Curmie is reminded of standing in the May 4 Museum at Kent
State University, watching tapes of the TV coverage of the 1970 shootings on
that campus. Particularly memorable was
a local woman, perhaps in her 60s, who proclaimed that the events of the day
had been unfortunate, “but if that’s what it takes to restore law and order…” Student protesters are always going to be the
bad guys in the public’s eyes precisely because they are suggesting that all is
not right in the status quo, and those who benefit from the current
system like it just fine. Sometimes the
protesters are “right,” sometimes not.
Sometimes they are the perpetrators, sometimes the victims. But they will always, always, be
blamed.
It is also a fact of life that those who oppose Group X,
whoever Group X might be, will take the stupidest member of that group as
representative of the entire organization.
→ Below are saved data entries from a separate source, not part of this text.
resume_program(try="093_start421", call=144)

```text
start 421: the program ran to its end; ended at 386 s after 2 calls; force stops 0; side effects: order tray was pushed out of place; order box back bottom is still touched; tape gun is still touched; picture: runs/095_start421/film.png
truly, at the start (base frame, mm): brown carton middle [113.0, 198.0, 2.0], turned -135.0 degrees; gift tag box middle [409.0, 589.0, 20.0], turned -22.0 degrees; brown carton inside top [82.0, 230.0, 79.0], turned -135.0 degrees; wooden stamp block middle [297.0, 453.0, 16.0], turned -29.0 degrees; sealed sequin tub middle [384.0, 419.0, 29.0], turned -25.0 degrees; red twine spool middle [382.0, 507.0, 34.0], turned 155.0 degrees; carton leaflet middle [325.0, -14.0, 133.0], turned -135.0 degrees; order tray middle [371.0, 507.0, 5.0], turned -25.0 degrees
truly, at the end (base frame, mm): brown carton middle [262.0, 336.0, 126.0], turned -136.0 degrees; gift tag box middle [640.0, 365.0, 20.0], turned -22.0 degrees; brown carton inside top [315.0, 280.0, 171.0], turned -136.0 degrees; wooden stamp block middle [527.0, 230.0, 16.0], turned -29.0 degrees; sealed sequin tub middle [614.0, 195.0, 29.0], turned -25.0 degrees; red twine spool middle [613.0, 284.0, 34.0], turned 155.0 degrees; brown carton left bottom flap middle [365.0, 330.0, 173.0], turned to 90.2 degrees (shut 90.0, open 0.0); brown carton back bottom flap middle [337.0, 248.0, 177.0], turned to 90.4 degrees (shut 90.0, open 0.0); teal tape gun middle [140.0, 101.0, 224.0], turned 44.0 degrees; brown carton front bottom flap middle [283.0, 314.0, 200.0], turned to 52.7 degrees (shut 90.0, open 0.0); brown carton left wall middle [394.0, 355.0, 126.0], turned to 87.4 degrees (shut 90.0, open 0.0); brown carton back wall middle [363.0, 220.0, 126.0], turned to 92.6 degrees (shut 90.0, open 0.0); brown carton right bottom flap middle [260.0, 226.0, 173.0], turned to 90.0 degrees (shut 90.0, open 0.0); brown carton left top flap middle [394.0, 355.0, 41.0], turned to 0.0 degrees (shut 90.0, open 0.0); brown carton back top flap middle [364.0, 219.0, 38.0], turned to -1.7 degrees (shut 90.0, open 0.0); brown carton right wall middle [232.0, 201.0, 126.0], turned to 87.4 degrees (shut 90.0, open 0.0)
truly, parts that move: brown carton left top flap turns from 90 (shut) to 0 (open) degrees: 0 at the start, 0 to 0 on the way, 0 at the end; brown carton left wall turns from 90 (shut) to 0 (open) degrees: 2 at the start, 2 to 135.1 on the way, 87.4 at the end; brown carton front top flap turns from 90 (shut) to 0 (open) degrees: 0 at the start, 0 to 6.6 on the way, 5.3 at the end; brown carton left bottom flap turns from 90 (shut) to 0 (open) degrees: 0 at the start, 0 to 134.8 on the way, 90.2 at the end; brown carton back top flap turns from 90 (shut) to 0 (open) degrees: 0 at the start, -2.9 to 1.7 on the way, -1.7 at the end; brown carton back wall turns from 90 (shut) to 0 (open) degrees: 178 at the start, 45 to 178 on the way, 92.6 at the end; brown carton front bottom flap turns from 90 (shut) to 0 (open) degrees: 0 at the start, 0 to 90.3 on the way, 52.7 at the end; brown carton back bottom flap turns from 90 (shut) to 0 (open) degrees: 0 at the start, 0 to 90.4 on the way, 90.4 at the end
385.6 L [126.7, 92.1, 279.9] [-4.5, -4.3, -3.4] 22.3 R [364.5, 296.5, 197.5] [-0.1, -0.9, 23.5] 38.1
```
Just as not all Republicans are as vulgarly hypocritical as Lauren
Boebert, as dishonest as George Santos, or as Machiavellian as Mitch McConnell,
not all campus protesters are as self-entitled as Malak Afaneh.
She’s the woman who barged into a private event on the property
of Cal-Berkeley Law School Dean Erwin Chemerinsky and his wife, law professor
Catherine Fisk, a month or so ago. She
then proceeded to use a microphone to interrupt the proceedings to yammer about
Ramadan (she was stopped before she could get to what one presumes would have
been the real content of her screed), claiming that the National Lawyers Guild says
that such an intrusion is protected by the 1st Amendment. The National Lawyers Guild needs, as Popehat’s
Ken White might say, to stop recruiting its membership out of the back room of a
bait shop.
Professor Fisk, not unreasonably, demanded that Afaneh leave
her home, and attempted to wrestle the microphone from her. Now the university is initiating a civil rights investigation against Fisk, whom Afaneh claims was trying to silence her because of her pro-Palestinian
views. No, she was “silenced” because
she’s an entitled brat (Curmie refrains from using a different monosyllable
beginning with the same letter). The intrusion
was, of course, planned and choreographed in advance—hence the video documentation
that begins right on cue.
But a prospective lawyer, of all people, ought to know the
basic principles of persuasion—things Curmie taught in a freshman-level speech
course back in the day: realize that the audience might be hostile to your
views and structure your message accordingly; understand, also, that the more
sophisticated your audience, the more you need to acknowledge the legitimacy of
at least part of their position; and for God’s sake, stay on message!
If you’re trying to convince a Trump supporter to vote for
Biden, you don’t go screaming about how their guy says outrageous things. Rather, you say “look, I know my guy makes
his share of verbal gaffes, but have you really listened to the word salads
your guy spews out?” And you don’t do
anything at all if they’re just trying to finish their breakfast at the local diner.
Malak Afaneh will no doubt be cheered by the true
believers. She got what she wanted:
national attention. But she unquestionably
did her cause more harm than good by intruding into a private space, using a microphone
to disrupt a gathering that had nothing to do with her speech, and generally
being condescending to a pretty intelligent group of people. Anyone not already firmly on her side of the
controversy just moved further away from her cause because of her antics. A small win is not worth a larger loss.
Curmie understands that.
Curmie’s students from 40 years ago understood that. Pyrrhus definitely understood that. Ms. Afaneh, for better or worse, does not.